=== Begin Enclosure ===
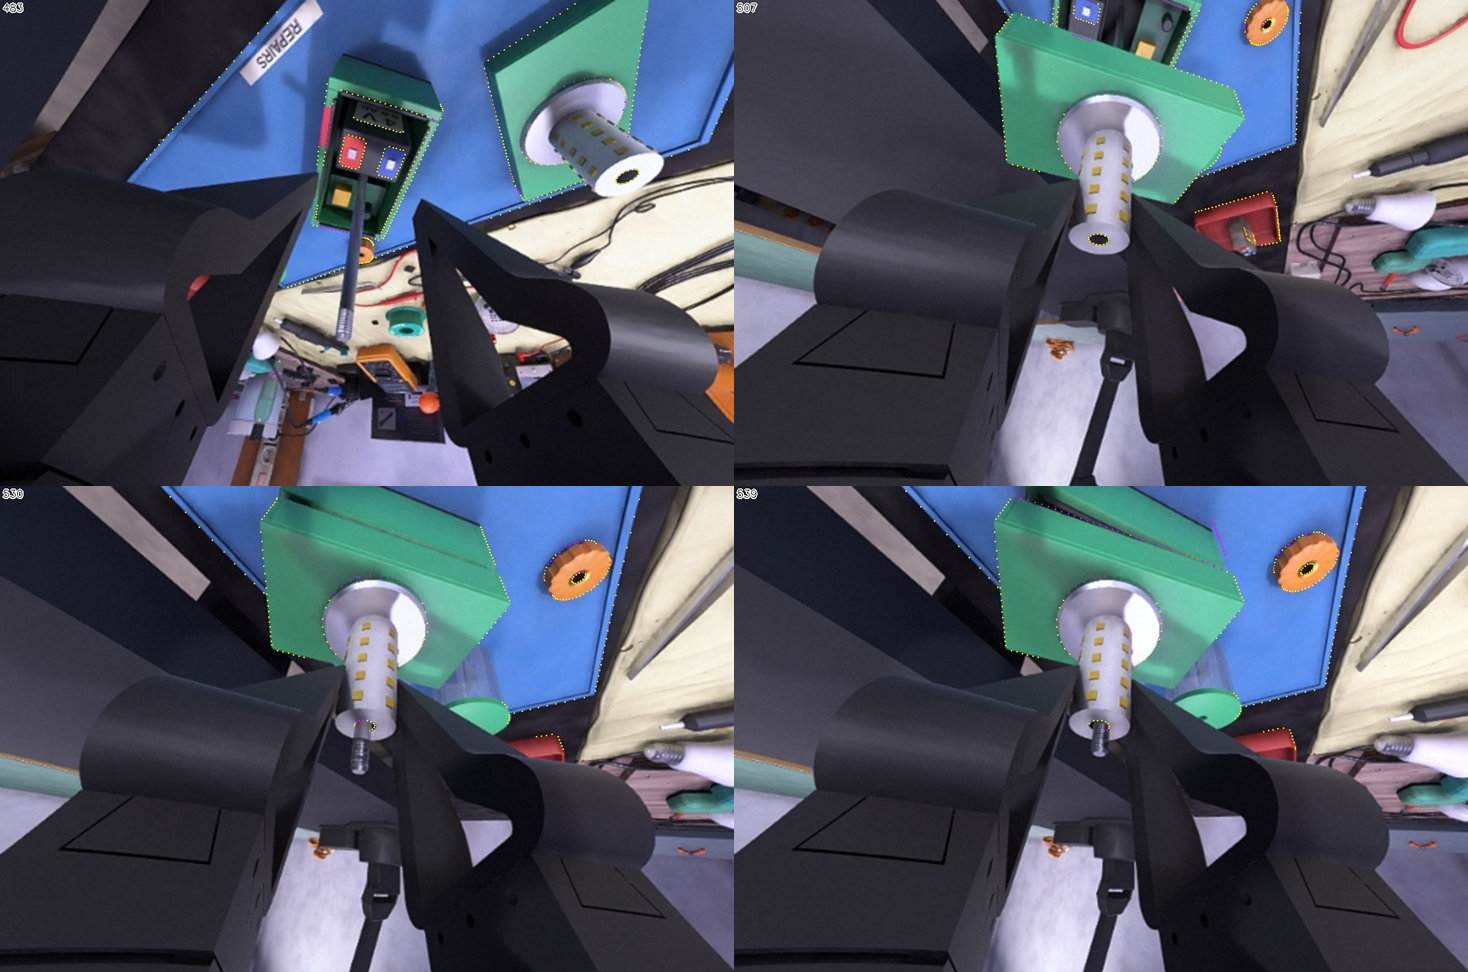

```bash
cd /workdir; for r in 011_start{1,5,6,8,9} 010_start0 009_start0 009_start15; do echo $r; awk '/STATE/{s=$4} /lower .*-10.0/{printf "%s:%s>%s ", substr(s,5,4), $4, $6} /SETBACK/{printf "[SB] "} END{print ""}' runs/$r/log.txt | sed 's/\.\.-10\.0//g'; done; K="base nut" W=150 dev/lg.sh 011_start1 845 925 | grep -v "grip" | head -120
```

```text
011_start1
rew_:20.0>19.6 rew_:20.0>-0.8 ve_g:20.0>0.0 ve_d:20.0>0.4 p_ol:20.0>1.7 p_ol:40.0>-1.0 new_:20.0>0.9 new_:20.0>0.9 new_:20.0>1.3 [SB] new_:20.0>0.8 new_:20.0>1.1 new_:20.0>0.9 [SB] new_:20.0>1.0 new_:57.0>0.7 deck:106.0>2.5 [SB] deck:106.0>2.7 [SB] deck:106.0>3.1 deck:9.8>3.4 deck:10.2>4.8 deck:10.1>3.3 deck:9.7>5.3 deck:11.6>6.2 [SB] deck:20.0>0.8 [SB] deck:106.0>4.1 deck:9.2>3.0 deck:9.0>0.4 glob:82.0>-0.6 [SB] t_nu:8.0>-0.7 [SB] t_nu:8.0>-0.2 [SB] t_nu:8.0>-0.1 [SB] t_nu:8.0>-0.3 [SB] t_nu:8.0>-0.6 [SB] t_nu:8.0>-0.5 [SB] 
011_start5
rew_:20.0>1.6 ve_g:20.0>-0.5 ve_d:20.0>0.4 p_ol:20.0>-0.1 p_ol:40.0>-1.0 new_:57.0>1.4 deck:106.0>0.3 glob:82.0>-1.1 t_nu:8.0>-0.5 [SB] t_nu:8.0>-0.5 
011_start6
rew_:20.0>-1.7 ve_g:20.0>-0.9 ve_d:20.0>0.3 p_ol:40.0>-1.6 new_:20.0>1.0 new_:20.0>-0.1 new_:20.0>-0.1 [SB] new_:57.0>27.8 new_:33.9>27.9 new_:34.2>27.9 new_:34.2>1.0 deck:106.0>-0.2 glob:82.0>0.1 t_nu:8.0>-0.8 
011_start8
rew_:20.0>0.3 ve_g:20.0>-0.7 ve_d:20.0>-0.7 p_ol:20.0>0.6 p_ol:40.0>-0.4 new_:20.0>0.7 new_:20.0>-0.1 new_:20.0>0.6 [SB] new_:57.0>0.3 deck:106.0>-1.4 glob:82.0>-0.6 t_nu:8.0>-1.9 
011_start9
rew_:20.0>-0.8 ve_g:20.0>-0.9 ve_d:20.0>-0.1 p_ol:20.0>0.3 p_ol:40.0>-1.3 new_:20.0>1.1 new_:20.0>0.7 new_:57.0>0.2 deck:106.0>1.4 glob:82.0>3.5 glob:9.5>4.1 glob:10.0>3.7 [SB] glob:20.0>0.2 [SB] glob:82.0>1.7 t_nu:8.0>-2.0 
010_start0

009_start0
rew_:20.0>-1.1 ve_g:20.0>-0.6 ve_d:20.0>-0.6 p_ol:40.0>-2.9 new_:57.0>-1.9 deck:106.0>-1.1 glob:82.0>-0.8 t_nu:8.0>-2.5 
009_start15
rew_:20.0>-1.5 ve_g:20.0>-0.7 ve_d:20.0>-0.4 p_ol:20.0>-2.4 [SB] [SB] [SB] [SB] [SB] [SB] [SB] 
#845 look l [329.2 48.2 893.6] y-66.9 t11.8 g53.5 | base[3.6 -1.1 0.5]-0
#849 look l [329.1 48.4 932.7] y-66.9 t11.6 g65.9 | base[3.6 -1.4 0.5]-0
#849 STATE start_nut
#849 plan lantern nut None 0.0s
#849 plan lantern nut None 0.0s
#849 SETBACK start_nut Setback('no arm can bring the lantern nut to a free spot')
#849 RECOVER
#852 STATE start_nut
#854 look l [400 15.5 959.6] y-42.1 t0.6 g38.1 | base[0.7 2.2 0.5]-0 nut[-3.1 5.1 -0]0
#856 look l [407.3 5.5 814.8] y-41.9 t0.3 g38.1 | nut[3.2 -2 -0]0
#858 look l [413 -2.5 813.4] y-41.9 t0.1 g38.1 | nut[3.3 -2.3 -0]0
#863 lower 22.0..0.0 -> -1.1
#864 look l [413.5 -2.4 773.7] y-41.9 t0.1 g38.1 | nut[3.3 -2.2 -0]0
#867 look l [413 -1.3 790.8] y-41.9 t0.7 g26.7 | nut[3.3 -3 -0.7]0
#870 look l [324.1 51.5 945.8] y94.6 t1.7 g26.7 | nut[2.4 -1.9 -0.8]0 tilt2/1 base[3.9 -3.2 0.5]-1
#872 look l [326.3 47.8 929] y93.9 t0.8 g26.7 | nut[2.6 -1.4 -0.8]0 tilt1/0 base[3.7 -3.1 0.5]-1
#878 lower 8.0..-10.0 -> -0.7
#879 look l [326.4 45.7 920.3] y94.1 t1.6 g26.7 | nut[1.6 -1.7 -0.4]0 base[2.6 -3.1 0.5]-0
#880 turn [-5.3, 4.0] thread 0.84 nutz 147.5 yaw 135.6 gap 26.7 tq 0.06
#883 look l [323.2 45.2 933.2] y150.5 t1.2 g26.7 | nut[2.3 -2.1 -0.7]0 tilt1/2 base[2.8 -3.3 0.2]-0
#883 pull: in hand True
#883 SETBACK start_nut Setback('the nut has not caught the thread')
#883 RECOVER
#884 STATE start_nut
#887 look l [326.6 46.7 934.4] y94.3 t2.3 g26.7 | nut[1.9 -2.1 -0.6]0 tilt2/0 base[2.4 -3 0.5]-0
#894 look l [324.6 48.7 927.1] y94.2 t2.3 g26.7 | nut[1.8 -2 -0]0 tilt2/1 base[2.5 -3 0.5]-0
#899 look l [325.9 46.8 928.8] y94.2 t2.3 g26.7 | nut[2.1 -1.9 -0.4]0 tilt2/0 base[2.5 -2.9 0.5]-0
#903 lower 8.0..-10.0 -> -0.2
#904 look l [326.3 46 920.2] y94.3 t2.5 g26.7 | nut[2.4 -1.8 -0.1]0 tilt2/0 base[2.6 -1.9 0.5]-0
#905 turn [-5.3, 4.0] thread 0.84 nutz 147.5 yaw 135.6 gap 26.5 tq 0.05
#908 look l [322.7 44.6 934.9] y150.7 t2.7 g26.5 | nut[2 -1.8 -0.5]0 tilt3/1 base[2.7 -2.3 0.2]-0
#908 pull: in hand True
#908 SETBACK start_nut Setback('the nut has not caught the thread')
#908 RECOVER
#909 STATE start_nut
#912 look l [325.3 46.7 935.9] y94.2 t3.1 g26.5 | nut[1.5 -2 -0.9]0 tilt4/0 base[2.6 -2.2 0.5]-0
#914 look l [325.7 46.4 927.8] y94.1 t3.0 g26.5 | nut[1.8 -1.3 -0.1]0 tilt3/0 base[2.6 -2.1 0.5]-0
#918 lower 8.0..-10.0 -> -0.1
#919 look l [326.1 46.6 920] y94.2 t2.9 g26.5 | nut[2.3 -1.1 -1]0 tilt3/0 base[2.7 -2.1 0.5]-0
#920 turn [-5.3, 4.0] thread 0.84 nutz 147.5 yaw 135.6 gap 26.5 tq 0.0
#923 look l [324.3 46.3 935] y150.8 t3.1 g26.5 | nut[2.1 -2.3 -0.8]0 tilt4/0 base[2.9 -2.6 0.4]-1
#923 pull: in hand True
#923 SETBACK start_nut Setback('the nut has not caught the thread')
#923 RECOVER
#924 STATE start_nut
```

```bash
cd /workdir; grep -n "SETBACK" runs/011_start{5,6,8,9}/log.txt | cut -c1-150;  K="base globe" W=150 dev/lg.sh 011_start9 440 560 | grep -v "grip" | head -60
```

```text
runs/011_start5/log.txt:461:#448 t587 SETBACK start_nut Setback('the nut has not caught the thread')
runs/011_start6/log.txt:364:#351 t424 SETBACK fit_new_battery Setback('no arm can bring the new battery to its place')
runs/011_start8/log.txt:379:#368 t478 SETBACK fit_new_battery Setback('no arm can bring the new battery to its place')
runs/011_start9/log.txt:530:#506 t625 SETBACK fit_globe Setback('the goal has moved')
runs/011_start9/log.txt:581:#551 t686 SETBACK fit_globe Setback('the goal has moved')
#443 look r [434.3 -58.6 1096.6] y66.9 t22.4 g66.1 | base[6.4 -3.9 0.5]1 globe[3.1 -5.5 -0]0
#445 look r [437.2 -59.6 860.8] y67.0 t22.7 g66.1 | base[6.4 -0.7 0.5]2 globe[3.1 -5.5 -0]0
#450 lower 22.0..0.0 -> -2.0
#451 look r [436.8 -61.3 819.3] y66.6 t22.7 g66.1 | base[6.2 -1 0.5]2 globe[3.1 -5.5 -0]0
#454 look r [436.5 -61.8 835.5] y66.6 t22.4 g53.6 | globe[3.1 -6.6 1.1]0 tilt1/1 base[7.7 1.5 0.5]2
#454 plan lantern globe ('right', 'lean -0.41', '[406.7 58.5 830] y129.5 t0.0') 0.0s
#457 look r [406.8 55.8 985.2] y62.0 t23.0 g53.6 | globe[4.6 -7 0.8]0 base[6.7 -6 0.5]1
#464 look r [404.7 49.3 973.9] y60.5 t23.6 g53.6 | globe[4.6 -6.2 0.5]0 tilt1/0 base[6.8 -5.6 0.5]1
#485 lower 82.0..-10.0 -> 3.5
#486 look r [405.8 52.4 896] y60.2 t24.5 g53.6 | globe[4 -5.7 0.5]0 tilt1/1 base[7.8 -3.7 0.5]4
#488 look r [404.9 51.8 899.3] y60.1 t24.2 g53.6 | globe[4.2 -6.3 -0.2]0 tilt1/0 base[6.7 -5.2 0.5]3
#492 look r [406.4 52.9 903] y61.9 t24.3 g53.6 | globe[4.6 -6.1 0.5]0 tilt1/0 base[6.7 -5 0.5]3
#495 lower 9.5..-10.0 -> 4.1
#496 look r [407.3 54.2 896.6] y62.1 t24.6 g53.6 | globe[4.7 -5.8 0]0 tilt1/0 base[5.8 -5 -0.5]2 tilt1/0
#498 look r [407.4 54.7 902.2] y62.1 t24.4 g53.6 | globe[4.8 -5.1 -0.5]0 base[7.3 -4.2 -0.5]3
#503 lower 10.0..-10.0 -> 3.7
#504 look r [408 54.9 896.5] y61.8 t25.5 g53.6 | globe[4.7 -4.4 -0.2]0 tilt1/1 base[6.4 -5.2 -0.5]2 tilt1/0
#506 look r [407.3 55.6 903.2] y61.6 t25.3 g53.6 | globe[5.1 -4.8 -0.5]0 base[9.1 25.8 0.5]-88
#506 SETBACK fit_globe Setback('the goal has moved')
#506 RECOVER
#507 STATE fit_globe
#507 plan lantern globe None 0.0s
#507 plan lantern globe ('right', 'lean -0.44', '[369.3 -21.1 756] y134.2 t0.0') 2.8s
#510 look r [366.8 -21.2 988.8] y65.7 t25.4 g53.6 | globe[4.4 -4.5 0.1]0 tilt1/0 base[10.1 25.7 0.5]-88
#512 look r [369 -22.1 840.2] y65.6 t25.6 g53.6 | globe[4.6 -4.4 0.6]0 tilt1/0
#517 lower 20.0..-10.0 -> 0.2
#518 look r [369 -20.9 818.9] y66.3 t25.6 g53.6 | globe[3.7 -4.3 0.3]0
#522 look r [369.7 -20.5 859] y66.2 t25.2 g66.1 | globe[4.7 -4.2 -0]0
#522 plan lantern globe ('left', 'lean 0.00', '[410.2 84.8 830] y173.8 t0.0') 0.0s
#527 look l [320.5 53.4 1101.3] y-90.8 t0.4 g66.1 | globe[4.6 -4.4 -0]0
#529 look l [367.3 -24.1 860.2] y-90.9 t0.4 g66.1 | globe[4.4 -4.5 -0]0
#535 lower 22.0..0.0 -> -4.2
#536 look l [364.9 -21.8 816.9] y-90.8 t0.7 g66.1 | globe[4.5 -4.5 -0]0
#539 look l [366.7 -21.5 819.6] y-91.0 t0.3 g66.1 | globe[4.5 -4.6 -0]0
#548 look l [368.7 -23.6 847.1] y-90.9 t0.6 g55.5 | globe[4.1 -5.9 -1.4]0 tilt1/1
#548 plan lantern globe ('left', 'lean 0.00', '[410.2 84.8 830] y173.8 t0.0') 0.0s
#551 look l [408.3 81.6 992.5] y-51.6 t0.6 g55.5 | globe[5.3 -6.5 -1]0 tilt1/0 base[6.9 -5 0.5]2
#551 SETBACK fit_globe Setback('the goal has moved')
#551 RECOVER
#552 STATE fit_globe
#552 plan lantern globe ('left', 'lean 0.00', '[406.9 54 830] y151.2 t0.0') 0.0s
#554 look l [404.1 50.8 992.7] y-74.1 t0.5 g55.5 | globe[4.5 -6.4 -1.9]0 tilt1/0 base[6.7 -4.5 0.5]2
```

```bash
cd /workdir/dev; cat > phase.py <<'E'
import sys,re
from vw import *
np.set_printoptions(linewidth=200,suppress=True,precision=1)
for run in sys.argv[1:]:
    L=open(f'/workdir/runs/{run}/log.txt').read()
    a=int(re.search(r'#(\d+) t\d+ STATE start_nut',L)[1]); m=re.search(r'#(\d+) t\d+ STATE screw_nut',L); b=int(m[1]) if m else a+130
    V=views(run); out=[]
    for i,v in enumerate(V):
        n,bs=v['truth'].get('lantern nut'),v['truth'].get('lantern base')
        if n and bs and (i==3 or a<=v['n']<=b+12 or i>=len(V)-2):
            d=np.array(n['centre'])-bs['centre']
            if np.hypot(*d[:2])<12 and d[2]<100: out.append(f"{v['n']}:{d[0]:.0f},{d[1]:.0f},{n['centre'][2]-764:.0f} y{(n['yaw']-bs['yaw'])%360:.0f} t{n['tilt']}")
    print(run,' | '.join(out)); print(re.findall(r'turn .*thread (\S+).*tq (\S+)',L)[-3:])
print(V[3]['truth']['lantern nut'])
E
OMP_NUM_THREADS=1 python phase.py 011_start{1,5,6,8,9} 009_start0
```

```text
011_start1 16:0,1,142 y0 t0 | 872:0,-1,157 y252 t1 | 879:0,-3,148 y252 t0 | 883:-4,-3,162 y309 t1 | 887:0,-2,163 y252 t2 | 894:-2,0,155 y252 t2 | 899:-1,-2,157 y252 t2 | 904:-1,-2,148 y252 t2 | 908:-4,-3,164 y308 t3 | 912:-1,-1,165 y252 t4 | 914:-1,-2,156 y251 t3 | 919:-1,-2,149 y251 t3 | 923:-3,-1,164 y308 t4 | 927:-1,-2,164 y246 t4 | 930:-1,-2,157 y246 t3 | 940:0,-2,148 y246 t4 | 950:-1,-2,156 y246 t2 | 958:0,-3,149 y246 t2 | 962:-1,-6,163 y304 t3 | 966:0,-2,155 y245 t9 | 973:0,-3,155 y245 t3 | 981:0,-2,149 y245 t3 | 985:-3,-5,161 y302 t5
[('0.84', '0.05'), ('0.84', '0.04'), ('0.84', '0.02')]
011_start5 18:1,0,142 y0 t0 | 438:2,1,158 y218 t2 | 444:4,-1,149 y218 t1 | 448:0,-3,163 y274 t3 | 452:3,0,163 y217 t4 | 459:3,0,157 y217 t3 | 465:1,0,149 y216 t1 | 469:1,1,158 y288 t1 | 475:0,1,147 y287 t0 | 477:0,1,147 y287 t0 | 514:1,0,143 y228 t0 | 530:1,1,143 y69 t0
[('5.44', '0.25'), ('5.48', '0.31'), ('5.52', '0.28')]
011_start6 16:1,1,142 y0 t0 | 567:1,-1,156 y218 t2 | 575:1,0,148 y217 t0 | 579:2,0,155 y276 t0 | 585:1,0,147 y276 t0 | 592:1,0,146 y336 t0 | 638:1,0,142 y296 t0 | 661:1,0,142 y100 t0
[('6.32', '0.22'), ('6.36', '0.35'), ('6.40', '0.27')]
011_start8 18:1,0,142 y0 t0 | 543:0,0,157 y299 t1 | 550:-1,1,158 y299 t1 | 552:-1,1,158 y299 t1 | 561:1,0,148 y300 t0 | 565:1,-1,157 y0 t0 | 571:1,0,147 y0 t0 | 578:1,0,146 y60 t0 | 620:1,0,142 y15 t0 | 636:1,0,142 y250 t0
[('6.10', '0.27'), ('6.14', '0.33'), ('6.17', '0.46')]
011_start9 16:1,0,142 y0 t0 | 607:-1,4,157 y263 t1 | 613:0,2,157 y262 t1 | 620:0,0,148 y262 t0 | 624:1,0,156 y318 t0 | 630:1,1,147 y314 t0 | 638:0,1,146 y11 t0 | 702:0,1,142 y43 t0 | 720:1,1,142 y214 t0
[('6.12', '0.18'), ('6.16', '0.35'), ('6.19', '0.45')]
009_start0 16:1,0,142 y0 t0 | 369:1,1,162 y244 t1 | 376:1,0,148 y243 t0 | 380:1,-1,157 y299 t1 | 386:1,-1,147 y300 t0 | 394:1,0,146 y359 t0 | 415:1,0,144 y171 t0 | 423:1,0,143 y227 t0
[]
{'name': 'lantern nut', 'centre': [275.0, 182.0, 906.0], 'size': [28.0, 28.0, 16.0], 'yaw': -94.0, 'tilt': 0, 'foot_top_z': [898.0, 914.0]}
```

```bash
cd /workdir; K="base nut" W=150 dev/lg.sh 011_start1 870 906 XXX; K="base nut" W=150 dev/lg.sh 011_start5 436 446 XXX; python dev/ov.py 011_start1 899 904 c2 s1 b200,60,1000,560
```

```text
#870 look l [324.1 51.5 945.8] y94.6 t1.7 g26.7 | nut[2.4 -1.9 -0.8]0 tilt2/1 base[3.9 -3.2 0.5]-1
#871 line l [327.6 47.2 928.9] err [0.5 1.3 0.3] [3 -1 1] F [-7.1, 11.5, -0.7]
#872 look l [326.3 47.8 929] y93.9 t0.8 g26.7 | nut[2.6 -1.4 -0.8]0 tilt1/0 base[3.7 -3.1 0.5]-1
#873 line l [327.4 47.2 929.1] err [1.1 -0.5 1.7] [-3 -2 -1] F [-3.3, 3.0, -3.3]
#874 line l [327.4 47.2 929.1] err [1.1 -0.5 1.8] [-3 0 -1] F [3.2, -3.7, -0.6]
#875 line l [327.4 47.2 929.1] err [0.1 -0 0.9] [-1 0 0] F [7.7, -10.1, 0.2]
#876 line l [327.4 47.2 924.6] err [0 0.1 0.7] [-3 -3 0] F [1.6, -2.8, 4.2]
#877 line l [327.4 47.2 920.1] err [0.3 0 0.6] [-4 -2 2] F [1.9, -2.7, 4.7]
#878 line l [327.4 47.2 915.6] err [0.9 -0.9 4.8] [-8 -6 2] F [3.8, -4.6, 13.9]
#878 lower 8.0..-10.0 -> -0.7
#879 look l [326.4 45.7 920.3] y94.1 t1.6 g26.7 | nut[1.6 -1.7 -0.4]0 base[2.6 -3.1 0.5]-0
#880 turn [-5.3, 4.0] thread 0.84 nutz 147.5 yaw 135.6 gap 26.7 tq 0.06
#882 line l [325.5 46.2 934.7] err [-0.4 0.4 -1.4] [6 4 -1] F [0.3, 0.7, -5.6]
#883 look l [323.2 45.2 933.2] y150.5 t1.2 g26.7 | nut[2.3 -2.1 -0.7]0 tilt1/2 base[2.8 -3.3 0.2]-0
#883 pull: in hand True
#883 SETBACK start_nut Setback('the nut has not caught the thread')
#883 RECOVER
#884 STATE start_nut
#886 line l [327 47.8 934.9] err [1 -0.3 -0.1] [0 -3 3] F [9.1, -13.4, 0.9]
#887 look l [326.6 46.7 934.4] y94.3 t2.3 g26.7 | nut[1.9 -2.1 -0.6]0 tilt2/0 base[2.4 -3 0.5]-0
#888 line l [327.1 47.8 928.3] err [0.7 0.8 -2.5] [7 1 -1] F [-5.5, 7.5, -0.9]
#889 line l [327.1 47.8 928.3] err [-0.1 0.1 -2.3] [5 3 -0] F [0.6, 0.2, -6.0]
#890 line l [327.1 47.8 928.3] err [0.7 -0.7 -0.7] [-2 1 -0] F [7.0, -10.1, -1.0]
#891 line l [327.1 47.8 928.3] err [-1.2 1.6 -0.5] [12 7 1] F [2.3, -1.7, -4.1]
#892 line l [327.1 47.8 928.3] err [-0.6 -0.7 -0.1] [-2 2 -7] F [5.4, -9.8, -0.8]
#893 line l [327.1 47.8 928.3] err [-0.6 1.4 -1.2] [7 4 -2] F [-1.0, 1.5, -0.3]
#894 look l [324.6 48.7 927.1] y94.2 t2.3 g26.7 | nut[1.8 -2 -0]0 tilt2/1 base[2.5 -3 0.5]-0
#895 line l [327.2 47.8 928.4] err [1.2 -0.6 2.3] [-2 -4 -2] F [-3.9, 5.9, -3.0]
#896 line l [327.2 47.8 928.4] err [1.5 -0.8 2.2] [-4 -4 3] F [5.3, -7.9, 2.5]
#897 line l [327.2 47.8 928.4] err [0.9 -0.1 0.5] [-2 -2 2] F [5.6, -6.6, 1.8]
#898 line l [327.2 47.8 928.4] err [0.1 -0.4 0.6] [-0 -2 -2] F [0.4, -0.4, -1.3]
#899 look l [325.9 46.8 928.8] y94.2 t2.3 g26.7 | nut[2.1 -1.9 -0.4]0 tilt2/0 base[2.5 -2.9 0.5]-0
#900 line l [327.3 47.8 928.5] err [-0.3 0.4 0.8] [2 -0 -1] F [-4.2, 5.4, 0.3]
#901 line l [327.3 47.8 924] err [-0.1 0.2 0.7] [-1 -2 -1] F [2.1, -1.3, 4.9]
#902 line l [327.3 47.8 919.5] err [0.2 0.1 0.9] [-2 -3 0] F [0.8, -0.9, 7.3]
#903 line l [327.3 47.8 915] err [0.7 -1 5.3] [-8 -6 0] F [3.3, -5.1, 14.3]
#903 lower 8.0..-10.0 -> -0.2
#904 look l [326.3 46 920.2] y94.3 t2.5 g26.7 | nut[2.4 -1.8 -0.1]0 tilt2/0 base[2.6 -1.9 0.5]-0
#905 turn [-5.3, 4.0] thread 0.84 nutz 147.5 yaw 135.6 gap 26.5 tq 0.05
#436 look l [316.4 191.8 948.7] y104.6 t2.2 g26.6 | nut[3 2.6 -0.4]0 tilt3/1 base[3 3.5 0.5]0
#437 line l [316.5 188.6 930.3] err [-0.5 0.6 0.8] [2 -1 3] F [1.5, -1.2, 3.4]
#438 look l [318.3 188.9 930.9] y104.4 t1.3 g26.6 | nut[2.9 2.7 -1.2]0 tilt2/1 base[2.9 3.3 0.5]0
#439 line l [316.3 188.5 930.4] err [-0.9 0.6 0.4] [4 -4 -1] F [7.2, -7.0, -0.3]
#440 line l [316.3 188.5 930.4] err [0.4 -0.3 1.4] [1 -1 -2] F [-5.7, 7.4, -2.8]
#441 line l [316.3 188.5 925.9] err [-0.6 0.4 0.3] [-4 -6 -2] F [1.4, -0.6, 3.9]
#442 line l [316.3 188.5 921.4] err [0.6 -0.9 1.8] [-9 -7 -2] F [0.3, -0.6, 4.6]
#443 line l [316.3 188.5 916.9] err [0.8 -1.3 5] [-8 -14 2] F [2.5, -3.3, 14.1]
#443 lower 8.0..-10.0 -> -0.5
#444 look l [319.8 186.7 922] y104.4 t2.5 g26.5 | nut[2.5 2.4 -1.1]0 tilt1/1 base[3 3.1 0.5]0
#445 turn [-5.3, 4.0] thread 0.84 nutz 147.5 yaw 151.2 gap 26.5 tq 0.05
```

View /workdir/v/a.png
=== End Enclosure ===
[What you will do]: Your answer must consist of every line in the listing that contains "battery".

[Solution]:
runs/011_start6/log.txt:364:#351 t424 SETBACK fit_new_battery Setback('no arm can bring the new battery to its place')
runs/011_start8/log.txt:379:#368 t478 SETBACK fit_new_battery Setback('no arm can bring the new battery to its place')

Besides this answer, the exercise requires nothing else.